Other candidate bishops from 1559 to 1563 are the following: Gilbert Berkeley (Bath and Wells), Richard Cheyney (Bristol and Gloucester), John Best (Carlisle), William Downham (Chester), William Barlow* (Chichester), Richard Cox* (Ely), William Alley* (Exeter), John Scory* (Hereford), Thomas Bentham* (Coventry and Lichfield), Nicholas Bullingham* (Lincoln), John Parkhurst* (Norwich), Edmund Scambler (Peterborough), Edmund Gheast (Rochester), Robert Horne** (Winchester), Edwin Sandes** or Sandys (Worcester), and Thomas Young* (York). Because Elizabeth's bishops was virtually a clean slate, every Catholic bishop under Mary being deprived of his see shortly after her death, the Protestant bishops faced large administrative challenges and may well not have had enough time or experience to provide all the homilies that Parker, as Archbishop of Canterbury, wanted. However, Barlow, Cox, Alley, Scory, Bentham, Bullingham, Parkhurst, and Young, at least, appear in STC as authors (sometimes only of injunctions), and Horne and especially Sandes produced sermons.

VOLUME 2

  1. Of the right vse of the Church. Possibly John Jewel, bishop of Salisbury (A. F. P., Encycl. Brit. 7.376).
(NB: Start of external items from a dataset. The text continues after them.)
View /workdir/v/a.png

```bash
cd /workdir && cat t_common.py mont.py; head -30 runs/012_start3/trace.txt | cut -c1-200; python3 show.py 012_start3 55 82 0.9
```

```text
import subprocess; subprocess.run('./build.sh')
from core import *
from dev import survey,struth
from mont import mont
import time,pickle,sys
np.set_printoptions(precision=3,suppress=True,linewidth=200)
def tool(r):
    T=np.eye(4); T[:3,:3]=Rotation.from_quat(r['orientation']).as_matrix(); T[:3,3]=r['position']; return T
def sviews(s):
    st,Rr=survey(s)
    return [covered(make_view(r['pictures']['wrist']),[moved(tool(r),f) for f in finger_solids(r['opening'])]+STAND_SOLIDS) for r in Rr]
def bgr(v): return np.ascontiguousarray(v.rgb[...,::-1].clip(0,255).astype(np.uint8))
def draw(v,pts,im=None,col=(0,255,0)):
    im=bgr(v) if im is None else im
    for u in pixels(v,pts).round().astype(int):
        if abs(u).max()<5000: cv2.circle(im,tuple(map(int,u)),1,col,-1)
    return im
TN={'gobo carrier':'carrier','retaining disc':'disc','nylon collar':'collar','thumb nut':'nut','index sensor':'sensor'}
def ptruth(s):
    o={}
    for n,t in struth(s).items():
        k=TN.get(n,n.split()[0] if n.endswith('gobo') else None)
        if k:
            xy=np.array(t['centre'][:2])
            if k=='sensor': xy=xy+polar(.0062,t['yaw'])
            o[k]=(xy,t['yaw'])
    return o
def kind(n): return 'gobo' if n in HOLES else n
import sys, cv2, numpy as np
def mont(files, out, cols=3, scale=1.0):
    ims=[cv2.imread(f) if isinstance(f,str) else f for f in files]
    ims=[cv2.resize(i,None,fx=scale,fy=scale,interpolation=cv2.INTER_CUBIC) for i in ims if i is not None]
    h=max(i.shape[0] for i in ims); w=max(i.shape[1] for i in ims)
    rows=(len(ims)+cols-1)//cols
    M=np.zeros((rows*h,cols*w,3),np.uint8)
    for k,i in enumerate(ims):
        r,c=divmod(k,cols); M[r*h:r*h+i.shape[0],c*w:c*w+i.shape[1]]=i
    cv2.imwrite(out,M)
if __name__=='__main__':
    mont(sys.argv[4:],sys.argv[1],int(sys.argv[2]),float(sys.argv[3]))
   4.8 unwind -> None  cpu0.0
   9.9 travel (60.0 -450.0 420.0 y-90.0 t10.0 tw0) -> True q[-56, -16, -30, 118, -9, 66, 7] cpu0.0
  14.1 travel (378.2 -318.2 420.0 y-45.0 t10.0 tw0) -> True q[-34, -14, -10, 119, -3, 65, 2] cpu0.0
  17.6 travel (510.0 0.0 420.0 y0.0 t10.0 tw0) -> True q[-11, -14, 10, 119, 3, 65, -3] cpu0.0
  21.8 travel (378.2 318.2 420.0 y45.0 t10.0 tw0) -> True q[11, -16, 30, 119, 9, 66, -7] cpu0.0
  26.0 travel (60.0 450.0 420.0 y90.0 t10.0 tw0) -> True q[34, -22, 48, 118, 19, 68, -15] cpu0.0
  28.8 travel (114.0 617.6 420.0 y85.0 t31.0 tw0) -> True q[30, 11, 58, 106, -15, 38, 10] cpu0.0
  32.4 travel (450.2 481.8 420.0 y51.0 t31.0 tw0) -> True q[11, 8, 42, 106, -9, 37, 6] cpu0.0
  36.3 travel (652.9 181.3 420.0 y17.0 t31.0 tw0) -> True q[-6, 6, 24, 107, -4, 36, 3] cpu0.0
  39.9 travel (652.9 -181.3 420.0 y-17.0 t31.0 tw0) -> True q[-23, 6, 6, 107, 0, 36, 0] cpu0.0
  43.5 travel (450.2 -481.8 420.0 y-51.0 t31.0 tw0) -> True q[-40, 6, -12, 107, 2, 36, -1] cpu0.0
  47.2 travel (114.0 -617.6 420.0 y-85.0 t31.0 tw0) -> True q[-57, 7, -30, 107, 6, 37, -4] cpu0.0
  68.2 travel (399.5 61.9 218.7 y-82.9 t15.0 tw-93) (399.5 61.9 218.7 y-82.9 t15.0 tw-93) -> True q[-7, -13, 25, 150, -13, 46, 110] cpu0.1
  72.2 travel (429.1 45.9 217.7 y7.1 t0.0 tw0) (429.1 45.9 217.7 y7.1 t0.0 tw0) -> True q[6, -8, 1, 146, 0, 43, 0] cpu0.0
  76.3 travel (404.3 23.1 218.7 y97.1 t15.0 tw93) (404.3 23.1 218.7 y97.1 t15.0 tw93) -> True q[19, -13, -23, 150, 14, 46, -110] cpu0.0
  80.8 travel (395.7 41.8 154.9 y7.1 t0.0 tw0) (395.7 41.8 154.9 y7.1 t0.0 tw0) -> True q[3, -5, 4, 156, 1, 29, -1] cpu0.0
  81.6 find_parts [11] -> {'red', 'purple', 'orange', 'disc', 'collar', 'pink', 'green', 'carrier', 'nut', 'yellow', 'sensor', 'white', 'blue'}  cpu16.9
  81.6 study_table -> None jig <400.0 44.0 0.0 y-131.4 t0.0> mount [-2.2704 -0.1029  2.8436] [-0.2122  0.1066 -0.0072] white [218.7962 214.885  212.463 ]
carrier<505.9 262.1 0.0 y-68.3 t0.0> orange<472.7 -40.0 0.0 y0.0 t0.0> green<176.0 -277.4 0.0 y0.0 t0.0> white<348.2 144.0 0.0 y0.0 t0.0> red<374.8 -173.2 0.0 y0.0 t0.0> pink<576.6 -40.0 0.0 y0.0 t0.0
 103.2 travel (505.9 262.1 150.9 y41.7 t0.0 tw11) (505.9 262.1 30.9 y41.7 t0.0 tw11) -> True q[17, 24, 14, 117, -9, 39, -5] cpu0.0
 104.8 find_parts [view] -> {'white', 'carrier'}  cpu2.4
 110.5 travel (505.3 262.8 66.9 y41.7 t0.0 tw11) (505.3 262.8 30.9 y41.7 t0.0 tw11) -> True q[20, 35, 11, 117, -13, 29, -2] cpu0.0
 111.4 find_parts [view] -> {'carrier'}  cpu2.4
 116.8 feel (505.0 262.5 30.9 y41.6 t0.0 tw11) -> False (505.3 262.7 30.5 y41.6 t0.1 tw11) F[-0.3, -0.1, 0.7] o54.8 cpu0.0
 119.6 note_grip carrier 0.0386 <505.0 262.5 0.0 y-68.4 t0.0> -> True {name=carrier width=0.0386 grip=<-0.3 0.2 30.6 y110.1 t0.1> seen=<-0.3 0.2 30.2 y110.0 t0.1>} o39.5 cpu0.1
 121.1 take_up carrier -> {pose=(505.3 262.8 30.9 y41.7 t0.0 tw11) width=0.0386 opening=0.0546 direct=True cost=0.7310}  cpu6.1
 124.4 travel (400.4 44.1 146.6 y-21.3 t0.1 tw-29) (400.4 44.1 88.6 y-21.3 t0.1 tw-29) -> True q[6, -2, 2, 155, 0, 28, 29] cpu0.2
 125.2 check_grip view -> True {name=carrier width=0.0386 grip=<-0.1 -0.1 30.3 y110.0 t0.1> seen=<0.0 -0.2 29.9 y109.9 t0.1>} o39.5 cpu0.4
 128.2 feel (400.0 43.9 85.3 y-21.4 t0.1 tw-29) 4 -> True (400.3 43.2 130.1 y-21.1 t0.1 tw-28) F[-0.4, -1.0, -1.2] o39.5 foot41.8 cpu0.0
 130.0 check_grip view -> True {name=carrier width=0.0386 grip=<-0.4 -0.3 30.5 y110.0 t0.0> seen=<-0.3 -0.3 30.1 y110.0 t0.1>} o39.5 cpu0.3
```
  2. Against perill of Idolatry. Possibly Jewel (A. F. P., Encycl. Brit. 7.376).

  3. For repayring and keeping cleane the Church. Possibly Jewel (A. F. P., Encycl. Brit. 7.376).

  4. Of good workes. And first of Fasting. Assigned to Edmund Grindal, bishop of London (A. F. P., Encycl. Brit. 7.376).

  5. Against gluttony and drunkennesse. Possibly James Pilkington, first protestant bishop of Durham (DNB 15.1179-81).

  6. Against excesse of apparell. Possibly Pilkington (DNB 15.1179-81).

  7. An Homilie of Prayer. Possibly Jewel (A. F. P., Encycl. Brit. 7.376) or Grindal.

  8. Of the place and time of Prayer. Possibly Jewel (A. F. P., Encycl. Brit. 7.376).

  9. Of Common Prayer and Sacraments. Possibly Jewel (A. F. P., Encycl. Brit. 7.376).

  10. An information of them which take offence at certaine places of holy Scripture.

  11. Of almes deeds. Possibly Grindal.

  12. Of the Natiuity.

  13. Of the Passion for good Friday.

  14. Of the Resurrection for Easter day.

  15. Of the worthy receiuing of the Sacrament.

  16. An Homilie concerning the comming downe of the holy Ghost, for Whitsunday. Possibly Jewel (A. F. P., Encycl. Brit. 7.376).

  17. An Homilie for Rogation weeke. Possibly Jewel (A. F. P., Encycl. Brit. 7.376).

  18. Of the state of Matrimony. Possibly Matthew Parker, archbishop of Canterbury. (A. F. P., Encycl. Brit. 7.376).

  19. Against Idlenesse.

  20. Of Repentance and true Reconciliation vnto God. Possibly Grindal.

  21. An Homily against disobedience and wilfull rebellion.

Stylistic tests may be able to confirm or rule out these attributions or associate homilies with other men, but the field of possible candidates is large, if bishops' chaplains are included. The homilies in the first volume, for example, exhibit several distinctive styles.